The data confirmed that blacks, whites and Latinos who grew up in tougher neighborhoods all are more likely to go to prison or jail than counterparts who grew up in better neighborhoods, as one might expect.
But while the chances of incarceration dropped sharply for whites and Latinos from advantaged neighborhoods, black adults benefited about half as much from that upward neighborhood mobility, Alvarado found.
Alvarado called that finding sobering and surprising. Considerable research has touted the benefits of moving people into less poor neighborhoods to improve outcomes, he said, but few studies have looked at incarceration as an outcome.
“My findings complicate that a little bit and tell us that when it comes to incarceration we might want to also think about larger structural changes to criminal justice in the United States,” he said, “and not simply moving people from one neighborhood to another as a sufficient way to address this issue.”

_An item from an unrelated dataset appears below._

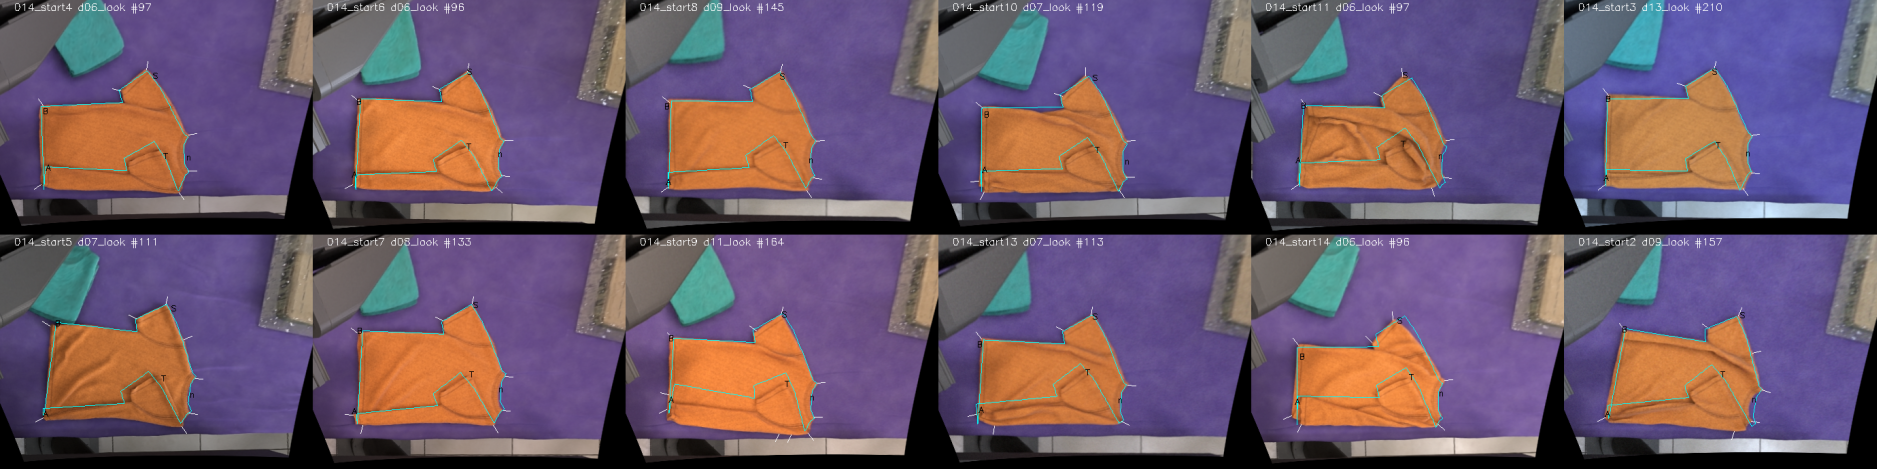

Blacks enjoy fewer protective effects from good neighborhoods with respect to incarceration, Alvarado suggests, because of the nation’s highly racialized criminal justice system.
“More than other racial and ethnic groups, the odds of experiencing incarceration for blacks may be tied to racial profiling, surveillance, stop-and-frisk policies, gang injunctions and other forms of social control that affect all black Americans, regardless of their family and neighborhood origins,” he wrote.
Recent events have made that reality more apparent to all Americans, Alvarado said, adding that his research provides some hard data that supports calls for systemic reform led by the Black Lives Matter movement.
“It’s very difficult for black Americans to find refuge from incarceration,” he said. “We’re seeing that play out now in terms of the demonstrations and the policy changes that municipalities are starting to consider.”